Very few of the people argue with the dreams, our divisions come from feeling our enemies are too strong and “you can’t fight city hall”. People hold their dreams in isolation.
The PCAUR strategy of block clubs is an attempt to break down the isolation. The development of people willing to fight for their land is all that will stop the University and the City. Beginning now to develop our ideas for the neighborhood is the main political direction for the block clubs.

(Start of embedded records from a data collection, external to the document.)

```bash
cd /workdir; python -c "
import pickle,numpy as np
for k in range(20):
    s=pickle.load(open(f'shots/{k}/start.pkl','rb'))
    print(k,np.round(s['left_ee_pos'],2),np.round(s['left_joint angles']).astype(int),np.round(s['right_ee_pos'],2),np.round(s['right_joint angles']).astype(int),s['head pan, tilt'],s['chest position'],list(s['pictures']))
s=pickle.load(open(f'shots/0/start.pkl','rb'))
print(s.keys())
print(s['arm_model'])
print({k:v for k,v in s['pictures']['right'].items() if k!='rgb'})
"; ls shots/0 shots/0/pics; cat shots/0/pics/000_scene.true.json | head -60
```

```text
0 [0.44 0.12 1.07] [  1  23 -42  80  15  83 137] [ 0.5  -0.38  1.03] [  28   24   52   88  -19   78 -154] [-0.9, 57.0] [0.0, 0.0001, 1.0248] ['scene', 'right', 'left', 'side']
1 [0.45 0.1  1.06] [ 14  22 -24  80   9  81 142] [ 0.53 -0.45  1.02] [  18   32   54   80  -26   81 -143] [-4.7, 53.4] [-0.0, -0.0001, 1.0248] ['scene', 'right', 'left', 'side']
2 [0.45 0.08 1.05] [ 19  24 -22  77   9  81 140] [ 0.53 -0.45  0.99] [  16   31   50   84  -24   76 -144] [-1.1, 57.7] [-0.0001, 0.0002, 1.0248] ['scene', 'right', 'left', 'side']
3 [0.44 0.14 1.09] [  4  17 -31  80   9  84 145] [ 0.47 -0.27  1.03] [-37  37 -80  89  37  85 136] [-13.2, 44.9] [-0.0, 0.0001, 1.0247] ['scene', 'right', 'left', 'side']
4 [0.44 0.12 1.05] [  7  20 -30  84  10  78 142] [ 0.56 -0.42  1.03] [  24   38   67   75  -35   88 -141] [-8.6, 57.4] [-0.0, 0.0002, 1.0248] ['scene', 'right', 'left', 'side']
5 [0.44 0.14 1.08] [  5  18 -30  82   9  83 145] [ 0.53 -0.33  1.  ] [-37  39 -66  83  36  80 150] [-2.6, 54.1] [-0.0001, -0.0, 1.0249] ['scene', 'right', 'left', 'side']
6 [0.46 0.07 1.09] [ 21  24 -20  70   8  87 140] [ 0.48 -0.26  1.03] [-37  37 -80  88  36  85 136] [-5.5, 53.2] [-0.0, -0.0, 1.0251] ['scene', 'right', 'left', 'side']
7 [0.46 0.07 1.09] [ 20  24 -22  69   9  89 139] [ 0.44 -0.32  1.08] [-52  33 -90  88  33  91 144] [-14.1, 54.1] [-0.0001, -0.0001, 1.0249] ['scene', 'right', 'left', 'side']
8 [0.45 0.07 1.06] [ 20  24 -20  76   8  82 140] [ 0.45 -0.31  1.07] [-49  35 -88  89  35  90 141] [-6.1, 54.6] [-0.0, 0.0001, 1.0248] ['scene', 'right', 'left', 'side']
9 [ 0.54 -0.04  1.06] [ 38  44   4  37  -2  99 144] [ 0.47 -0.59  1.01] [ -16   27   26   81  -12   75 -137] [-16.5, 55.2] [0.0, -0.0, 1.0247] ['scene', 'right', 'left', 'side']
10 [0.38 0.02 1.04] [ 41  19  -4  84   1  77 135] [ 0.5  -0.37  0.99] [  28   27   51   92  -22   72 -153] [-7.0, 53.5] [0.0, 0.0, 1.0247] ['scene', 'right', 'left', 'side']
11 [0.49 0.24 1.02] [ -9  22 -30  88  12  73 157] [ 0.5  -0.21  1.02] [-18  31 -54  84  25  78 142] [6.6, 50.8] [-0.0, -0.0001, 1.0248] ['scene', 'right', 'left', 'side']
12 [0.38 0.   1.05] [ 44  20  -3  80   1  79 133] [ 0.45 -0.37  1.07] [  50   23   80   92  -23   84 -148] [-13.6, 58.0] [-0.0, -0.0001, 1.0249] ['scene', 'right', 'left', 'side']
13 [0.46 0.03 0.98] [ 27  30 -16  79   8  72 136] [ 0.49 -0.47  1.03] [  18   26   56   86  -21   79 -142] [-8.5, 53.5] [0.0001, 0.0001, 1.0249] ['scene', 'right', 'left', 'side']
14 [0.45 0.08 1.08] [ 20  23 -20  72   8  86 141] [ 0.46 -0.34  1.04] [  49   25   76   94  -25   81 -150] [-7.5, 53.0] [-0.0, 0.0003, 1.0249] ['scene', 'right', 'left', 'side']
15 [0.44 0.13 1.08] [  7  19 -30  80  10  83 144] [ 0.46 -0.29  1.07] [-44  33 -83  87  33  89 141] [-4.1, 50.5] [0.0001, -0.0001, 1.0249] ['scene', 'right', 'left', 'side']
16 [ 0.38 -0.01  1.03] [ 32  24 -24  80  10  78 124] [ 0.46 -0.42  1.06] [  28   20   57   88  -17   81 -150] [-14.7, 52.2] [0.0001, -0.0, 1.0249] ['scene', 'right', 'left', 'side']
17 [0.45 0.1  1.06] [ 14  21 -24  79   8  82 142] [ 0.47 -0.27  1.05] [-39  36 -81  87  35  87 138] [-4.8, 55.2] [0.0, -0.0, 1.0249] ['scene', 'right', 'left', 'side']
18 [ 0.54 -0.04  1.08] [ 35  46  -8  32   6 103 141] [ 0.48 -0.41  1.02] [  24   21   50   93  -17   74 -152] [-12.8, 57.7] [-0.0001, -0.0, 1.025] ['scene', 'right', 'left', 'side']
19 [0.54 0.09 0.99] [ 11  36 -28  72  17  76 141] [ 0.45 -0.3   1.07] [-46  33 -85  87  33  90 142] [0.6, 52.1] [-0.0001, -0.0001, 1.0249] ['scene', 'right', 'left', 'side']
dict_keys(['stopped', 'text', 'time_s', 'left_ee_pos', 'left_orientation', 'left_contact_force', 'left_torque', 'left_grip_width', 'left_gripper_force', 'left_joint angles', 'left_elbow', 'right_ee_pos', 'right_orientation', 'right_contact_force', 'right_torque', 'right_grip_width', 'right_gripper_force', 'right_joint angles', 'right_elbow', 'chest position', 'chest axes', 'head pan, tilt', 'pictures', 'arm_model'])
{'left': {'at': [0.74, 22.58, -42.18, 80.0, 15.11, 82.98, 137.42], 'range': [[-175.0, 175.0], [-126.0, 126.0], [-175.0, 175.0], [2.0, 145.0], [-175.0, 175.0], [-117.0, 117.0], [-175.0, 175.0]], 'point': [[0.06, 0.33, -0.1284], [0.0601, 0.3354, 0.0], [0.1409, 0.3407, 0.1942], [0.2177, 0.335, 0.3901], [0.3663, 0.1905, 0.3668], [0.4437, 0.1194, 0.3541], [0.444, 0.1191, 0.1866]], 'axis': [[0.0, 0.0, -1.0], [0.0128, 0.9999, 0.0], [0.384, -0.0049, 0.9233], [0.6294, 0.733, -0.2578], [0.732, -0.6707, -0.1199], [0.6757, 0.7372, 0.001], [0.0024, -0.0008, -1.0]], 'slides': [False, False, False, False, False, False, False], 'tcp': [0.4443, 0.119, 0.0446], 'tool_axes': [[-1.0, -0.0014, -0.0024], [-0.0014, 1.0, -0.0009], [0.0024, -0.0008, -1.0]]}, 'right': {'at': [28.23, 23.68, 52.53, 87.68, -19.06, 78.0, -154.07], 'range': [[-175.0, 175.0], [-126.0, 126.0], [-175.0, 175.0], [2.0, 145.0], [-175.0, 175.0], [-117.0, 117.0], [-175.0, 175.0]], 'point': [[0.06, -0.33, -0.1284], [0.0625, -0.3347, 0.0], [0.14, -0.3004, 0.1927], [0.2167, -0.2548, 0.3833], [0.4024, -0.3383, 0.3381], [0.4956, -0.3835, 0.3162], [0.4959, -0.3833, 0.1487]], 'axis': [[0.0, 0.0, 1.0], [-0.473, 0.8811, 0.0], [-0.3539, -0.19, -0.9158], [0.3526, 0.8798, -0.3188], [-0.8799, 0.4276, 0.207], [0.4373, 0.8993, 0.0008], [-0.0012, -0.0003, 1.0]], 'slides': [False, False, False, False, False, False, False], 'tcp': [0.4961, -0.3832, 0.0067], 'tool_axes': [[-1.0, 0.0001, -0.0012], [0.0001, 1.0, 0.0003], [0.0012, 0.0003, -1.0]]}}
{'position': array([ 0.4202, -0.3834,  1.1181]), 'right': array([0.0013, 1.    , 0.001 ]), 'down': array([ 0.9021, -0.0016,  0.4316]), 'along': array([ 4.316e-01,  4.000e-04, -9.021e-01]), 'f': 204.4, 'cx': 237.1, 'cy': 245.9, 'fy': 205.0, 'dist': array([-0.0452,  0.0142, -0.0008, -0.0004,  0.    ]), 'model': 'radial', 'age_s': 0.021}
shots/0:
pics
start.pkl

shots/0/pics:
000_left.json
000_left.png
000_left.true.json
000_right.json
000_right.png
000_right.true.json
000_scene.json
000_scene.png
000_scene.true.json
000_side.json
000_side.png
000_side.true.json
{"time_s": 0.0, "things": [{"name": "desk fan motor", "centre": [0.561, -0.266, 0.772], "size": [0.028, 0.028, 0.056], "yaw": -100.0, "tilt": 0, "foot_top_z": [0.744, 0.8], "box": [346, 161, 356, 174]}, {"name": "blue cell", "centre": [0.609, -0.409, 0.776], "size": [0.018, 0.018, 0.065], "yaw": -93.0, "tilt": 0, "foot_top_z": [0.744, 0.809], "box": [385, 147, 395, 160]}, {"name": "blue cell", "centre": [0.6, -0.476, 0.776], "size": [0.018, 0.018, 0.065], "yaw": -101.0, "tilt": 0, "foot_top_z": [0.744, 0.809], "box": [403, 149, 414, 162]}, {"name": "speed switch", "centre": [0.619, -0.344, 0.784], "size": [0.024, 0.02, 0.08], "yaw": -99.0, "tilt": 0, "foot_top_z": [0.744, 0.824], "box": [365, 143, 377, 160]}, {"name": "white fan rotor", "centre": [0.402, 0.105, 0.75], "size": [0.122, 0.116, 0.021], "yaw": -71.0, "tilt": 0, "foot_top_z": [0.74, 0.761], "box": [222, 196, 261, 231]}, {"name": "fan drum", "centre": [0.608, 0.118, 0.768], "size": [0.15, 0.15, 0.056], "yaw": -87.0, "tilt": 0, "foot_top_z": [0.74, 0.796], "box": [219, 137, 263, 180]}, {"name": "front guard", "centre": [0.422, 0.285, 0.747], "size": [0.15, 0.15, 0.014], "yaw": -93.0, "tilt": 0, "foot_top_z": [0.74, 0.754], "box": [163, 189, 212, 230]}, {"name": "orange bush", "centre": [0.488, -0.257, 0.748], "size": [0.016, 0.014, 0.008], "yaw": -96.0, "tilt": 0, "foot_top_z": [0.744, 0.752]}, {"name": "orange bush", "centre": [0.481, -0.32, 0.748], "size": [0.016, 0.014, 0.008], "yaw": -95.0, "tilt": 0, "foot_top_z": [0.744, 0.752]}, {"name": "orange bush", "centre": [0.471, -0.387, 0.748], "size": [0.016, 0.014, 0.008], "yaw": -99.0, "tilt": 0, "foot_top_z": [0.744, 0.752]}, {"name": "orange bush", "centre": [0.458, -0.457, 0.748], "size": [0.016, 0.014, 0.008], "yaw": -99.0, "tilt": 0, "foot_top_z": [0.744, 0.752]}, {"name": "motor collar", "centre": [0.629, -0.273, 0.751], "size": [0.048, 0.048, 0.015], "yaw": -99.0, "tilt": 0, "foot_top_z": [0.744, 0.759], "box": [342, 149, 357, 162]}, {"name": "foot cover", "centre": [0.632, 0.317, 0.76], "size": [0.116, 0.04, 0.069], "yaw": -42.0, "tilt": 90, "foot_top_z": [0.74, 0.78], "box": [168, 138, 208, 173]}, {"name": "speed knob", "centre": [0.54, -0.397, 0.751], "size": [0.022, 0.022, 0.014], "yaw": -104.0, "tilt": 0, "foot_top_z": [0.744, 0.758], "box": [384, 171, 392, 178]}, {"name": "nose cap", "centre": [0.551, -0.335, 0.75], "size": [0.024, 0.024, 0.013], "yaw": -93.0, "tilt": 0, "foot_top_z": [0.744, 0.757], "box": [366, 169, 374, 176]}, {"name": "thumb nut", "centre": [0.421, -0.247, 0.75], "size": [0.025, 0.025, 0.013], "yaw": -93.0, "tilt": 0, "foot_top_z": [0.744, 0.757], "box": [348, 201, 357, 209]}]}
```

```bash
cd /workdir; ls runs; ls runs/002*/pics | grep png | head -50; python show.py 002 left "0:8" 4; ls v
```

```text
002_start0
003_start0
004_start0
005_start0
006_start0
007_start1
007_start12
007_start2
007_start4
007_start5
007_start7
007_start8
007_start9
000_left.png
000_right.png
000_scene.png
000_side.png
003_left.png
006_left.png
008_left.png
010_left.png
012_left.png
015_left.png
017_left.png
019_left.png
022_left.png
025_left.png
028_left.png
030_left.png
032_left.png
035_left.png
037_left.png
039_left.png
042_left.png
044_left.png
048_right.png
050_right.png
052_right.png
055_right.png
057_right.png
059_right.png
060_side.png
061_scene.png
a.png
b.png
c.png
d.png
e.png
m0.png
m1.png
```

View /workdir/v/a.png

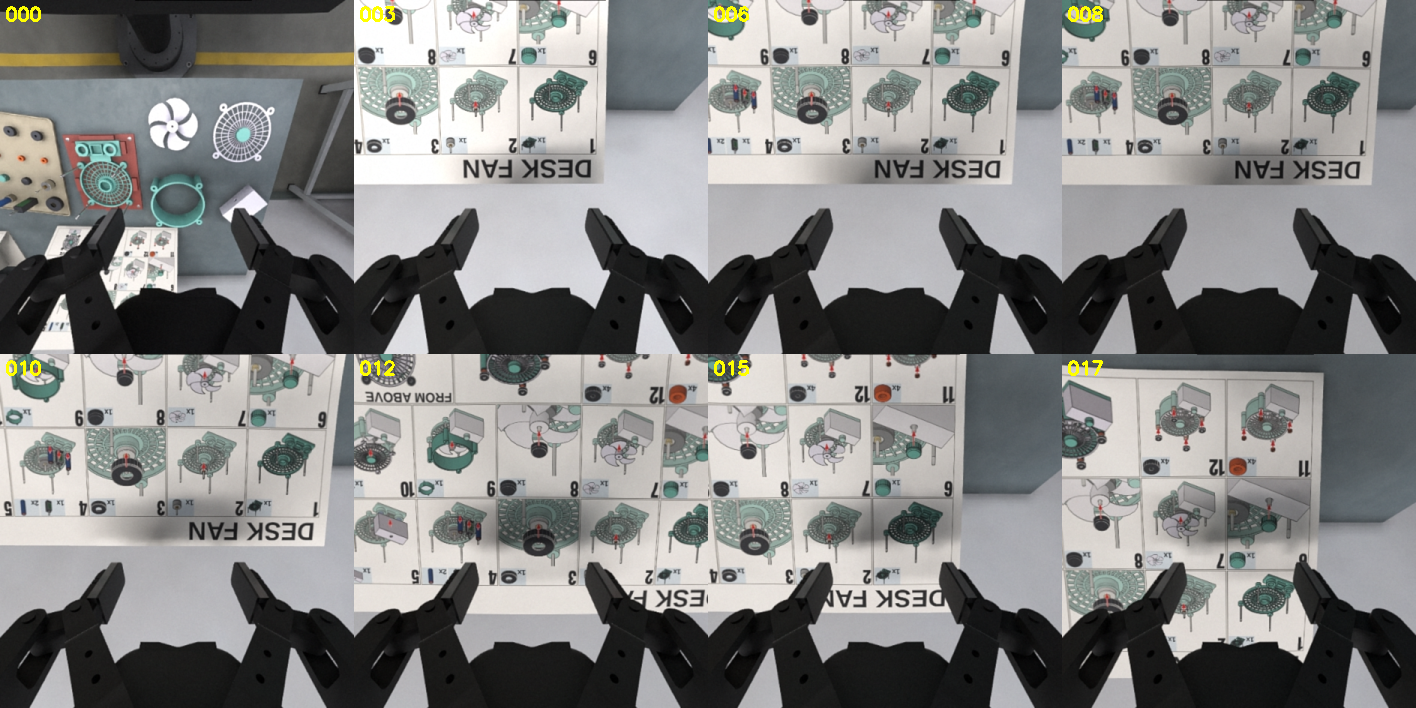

This is backed up by a growing attitude that “we aren’t asking what their plans are—We’re telling them what ours are.” In my neighborhood (4th and Hancock Block Club) a few of us have been talking to our neighbors, we have started a newsletter to communicate with those that don’t come to the meetings, and we are starting to formulate our plans with the assistance of advocate planners.
My neighbor, Dan, is starting to talk about the possibility of developing cooperative housing and making a recreation center out of an old, structurally sound, abandoned house. Up on Forest a family has begun to take on their landlord—with the support of their friends and neighbors, has the man running.
All of this is only a beginning. As the Expansionists begin applying more pressure, people will have to seek a way of fighting. We may lose in the short run, but a particular tactical defeat or victory doesn’t determine the long range results. We aren’t alone.
Amerikan-Imperialism is international, as well as national. Wayne State pushing us off our land is a part of the same process that created US aggression against Vietnam; and attempted domination of Latin America, Canada and Western Europe. The issues raised in U-2 around my house, hits on the core of resistance to Amerikan power. Fight for land is basic to our survival—fight for power is basic to our revolution. We will keep putting it together. We have no choice.